Ia juga mempertanyakan mengapa produk itu masih masuk ke dalam daftar 34 kosmetik berbahaya versi BPOM. "Kenapa BPOM baru saja naik sekarang dan tidak mencantumkan juga itu dari SS Skin?" tanya Shella.

Selain isu skincare, Shella Saukia juga dikabarkan menjual berlian palsu. Beberapa waktu lalu, bisnisnya kembali menuai kritik setelah disebut-sebut menjual berlian dengan harga murah. Hal ini membuat publik mulai meragukan keaslian produk yang dijual oleh Shella.

Beberapa orang, termasuk Doktif, menyampaikan kecurigaan bahwa berlian yang dijual Shella bukanlah berlian asli melainkan batu Moissanite dan Zircon. Keterangan ini diperkuat oleh rekan bisnis Shella, Tia Jewelry, yang menyatakan bahwa produk mereka terbuat dari bahan-bahan tersebut.

Shella Saukia mengaku terkejut dengan pengakuan rekan kerjanya tersebut.
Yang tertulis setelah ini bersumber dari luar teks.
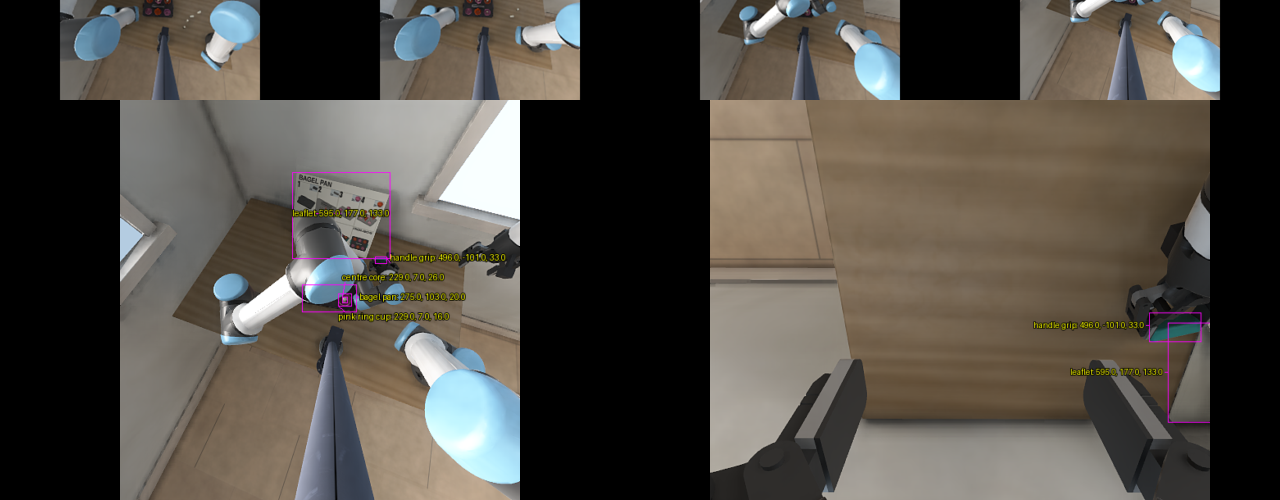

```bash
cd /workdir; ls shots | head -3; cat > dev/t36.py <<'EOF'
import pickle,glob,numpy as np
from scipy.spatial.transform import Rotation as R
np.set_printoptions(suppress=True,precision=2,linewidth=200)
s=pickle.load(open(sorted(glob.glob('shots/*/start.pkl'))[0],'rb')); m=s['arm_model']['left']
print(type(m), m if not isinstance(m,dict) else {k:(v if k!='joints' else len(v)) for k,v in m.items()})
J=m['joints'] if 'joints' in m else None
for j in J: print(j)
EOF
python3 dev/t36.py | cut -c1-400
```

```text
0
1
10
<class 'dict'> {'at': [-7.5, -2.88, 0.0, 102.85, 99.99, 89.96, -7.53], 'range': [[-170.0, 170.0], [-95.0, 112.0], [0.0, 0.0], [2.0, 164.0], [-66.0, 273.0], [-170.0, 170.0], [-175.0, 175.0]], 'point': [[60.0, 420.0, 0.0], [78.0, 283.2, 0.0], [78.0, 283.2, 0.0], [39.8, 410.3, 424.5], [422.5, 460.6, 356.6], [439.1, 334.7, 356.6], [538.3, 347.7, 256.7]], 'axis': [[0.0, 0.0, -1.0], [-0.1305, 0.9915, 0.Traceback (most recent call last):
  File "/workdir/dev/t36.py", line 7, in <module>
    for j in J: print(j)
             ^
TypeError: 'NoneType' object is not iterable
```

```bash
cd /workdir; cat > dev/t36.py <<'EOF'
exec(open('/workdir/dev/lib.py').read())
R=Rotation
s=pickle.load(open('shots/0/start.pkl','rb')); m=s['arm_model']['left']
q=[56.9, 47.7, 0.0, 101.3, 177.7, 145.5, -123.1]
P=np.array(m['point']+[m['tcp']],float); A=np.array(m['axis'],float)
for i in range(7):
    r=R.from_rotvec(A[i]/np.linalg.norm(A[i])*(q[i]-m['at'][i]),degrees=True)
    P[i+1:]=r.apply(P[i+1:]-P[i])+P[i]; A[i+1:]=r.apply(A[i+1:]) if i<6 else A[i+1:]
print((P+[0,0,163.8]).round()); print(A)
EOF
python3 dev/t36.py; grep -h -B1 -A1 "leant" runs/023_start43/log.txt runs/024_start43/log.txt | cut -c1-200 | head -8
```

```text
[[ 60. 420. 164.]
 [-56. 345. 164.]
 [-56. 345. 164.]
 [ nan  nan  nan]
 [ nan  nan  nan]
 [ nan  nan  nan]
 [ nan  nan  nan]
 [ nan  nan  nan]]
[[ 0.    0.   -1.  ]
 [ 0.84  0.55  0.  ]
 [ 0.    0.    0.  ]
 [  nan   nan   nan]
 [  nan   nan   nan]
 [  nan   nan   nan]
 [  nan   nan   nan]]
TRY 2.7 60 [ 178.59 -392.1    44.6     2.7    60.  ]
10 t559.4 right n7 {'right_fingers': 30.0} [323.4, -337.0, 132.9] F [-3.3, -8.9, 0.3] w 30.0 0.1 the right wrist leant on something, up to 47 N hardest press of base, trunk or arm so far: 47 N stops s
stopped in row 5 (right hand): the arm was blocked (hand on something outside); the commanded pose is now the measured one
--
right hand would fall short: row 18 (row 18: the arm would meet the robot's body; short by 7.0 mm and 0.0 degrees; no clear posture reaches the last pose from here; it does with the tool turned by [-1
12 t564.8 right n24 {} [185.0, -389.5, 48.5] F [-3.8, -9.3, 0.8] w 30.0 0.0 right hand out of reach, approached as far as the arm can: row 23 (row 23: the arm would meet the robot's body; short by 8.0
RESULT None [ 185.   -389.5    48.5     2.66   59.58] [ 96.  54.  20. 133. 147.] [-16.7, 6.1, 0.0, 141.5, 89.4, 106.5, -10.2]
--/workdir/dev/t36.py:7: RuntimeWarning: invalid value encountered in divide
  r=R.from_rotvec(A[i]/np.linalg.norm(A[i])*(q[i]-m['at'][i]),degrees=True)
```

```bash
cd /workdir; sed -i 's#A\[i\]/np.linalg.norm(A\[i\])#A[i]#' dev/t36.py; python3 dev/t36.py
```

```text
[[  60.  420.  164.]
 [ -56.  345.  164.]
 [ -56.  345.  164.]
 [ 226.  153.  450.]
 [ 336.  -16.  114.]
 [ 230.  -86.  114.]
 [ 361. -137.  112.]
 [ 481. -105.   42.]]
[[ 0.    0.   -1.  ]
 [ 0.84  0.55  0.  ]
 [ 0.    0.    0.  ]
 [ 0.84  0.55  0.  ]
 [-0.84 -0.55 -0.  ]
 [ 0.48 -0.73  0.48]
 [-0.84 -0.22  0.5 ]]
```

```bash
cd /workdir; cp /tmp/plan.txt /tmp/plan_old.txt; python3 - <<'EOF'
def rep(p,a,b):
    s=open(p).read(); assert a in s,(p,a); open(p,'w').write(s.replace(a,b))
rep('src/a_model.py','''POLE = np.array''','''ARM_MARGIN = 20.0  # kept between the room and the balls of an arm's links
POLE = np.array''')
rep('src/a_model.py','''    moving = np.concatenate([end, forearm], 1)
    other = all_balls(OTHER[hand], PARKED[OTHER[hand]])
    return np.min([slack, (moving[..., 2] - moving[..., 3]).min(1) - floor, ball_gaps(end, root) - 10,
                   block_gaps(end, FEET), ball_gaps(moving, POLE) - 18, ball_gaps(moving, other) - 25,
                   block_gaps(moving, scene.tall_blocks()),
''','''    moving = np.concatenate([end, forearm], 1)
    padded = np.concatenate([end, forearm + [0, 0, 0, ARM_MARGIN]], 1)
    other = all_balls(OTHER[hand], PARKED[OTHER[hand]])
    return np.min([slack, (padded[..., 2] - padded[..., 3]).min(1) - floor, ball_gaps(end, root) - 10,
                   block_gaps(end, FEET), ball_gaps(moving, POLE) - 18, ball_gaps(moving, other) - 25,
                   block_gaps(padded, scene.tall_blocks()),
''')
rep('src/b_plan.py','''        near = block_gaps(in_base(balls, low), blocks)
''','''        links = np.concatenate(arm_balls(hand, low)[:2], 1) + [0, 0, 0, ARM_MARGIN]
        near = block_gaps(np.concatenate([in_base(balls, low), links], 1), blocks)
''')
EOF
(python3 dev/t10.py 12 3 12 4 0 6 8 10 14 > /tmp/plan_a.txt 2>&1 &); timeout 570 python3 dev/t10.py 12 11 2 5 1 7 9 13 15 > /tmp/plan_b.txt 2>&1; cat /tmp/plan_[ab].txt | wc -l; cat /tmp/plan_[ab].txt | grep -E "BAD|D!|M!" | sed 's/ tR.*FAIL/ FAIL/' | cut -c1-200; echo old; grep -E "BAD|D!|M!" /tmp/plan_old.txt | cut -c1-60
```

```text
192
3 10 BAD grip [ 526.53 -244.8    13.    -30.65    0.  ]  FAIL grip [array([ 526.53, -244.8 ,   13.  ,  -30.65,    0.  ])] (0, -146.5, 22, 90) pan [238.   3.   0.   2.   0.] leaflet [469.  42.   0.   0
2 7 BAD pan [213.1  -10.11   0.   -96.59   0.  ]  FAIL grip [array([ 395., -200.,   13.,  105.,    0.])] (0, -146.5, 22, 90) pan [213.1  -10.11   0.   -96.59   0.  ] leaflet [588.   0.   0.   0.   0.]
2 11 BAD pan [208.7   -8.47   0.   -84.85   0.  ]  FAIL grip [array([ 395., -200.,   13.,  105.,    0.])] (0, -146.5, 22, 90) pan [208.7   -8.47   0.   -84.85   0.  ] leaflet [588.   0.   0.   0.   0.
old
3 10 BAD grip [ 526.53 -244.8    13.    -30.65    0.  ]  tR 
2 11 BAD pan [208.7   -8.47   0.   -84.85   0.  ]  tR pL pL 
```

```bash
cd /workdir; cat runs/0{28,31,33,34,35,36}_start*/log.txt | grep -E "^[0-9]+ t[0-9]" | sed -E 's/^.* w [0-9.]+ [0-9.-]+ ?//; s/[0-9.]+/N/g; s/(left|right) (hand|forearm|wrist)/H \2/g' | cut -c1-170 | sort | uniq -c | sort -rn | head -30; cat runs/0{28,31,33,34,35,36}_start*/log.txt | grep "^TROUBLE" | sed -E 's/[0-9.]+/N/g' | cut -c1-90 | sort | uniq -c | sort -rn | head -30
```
Ia mempertanyakan mengapa selama ini produk yang dipromosikannya disebut sebagai diamond labs, namun kini semua orang diam. "Sekarang setelah aku dihujat satu Indonesia, aku dituduh sebagai penipu dan penjual diamond palsu, kalian buang badan gitu?" tanya Shella.

Untuk memberikan klarifikasi, Shella membagikan pernyataan dari Ruben Wu, pemilik Tia Jewelry. Dalam unggahannya, ia menyebut bahwa Ruben Wu merupakan owner Tia Jewelry. Melalui akun Instagram @rubenmaxwell_wu, Ruben Wu menyatakan bahwa ada kesalahan dalam penyampaian informasi awal yang menyebabkan Shella menjadi sasaran kesalahpahaman publik.

Ruben Wu juga memuji Shella sebagai mitra bisnis yang jujur dan bertanggung jawab. Ia berharap masyarakat tidak memperkeruh situasi dan memberikan ruang bagi Shella serta brand Tia Jewelry untuk melanjutkan langkah mereka.

Namun, meskipun telah diberikan klarifikasi, Shella Saukia tetap mendapatkan kritik dan hujatan dari publik. Hal ini menunjukkan bahwa isu-isu yang muncul tentang bisnisnya masih menjadi perhatian besar di kalangan masyarakat.